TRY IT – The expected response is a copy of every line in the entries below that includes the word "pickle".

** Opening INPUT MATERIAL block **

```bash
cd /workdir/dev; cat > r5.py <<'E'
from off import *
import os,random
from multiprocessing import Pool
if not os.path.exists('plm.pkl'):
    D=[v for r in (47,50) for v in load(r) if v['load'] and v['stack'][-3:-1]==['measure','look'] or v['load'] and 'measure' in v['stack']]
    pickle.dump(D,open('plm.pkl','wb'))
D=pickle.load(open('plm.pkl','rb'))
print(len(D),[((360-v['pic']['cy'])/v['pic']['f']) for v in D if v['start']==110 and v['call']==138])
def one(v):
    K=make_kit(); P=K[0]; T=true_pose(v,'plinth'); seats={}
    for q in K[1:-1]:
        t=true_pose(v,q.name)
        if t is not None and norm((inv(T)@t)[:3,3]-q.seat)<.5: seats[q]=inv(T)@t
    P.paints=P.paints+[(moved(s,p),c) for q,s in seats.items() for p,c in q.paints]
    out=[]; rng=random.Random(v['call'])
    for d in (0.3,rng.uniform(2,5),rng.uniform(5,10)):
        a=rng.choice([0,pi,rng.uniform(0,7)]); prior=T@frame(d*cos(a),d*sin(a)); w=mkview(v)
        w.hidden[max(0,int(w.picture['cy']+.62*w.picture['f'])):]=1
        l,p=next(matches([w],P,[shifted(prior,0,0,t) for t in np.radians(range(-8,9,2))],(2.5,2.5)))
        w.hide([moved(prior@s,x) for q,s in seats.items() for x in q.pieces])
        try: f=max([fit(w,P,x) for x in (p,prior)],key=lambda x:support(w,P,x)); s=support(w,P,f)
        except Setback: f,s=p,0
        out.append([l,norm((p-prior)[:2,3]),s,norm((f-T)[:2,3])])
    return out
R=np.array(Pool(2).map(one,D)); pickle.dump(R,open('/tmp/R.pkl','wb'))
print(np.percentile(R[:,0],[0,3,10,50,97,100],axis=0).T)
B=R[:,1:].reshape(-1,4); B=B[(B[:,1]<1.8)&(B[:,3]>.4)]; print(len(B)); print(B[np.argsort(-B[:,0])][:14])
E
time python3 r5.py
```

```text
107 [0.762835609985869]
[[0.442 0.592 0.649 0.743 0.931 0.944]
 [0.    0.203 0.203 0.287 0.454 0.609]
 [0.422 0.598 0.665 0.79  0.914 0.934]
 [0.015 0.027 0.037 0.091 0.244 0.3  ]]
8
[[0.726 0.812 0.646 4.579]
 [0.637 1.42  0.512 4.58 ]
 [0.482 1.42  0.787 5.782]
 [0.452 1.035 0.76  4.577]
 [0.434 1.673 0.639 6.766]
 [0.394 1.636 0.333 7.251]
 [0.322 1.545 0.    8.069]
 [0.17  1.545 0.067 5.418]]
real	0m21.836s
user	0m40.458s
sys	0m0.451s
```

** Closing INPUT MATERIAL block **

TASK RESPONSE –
    pickle.dump(D,open('plm.pkl','wb'))
D=pickle.load(open('plm.pkl','rb'))
R=np.array(Pool(2).map(one,D)); pickle.dump(R,open('/tmp/R.pkl','wb'))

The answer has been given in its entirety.